On our way out to Burma we met with the group Fortify Rights and got a sneak peak at a damning report released during our first days in the country. The report, based on several leaked officials documents, provided proof that Rohingya Muslims in Rakhine state, already described by the United Nations as one of the most persecuted people in the world, were facing concerted policies of repression.

It is not clear if these policies officially go up to the highest levels, but what is clear is that there is little denouncement of the repression from the top. One small example, is the response of President Thein Sein following reports of the dangerous speech and campaign of hatred led by extremist nationalist monk Wirathu, choosing not to speak out against such speech, but rather to tacitly condone it by describing Wirathu as a son of Buddha. Such dynamics are complex but can be generally understood as having a lot to do with playing to popular fears for the sake of power and influence.

Census

The expected rise in tensions ahead of the 2015 elections, a concern shared with me by nearly everyone I spoke with, are being previewed in current talks around the upcoming census. At the end of March, the first census in over 30 years will be carried out. Many observers and ethnic groups in Burma have criticized the census as blind to current tensions and risking setting off new violence. One expert went so far as to say that if there is violence following the census, the international community will have blood on its hands.

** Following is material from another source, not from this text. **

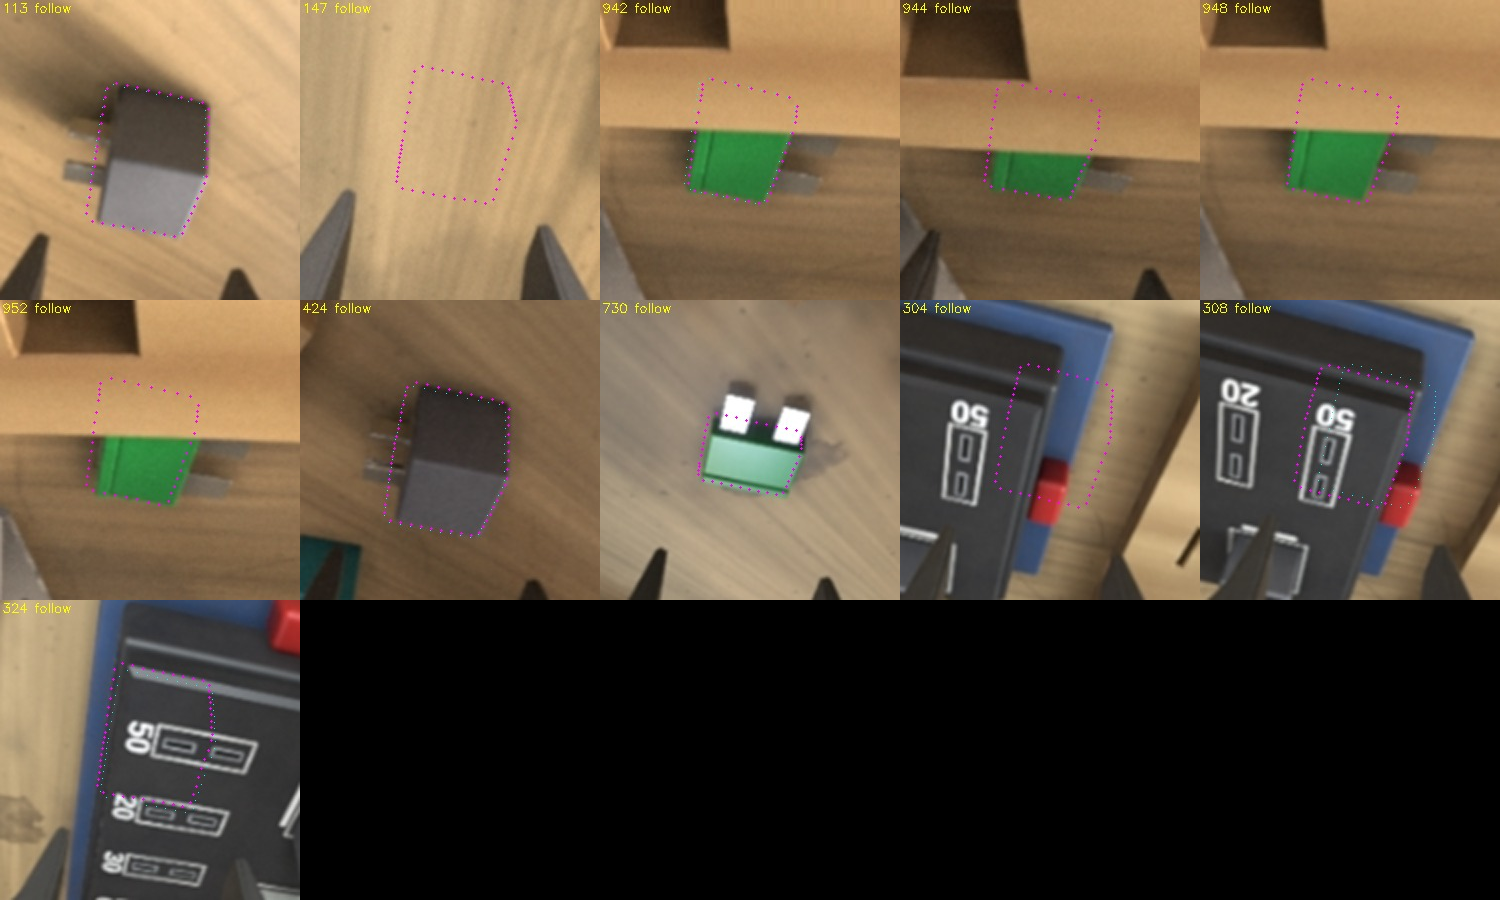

One aspect of the controversy is that the census is likely to show a sharp rise in the Muslim population, partially due to real growth, but accentuated by an underplayed number in the last census. The danger is that this will play right into overblown fears currently being utilized by extremist monks of a Muslim invasion of Buddhist Burmese culture, described aptly by one Burmese expert as a “siege mentality”. Much can be and has been said about the census, but the bottom line is that it is just a preview of the tensions and risk of unintended triggers of violence as the election draws nearer.

Looking Forward

Amid these warning signs, there were also signs of a growing, if still much overshadowed domestic efforts at interfaith reconciliation and peace. The government of Burma is also sensitive and in some cases even receptive, to international pressure or advice. Finding a way to leverage that combination of domestic civil society and international attention will be key in ensuring the troubling dynamics at work do not lead to more violence.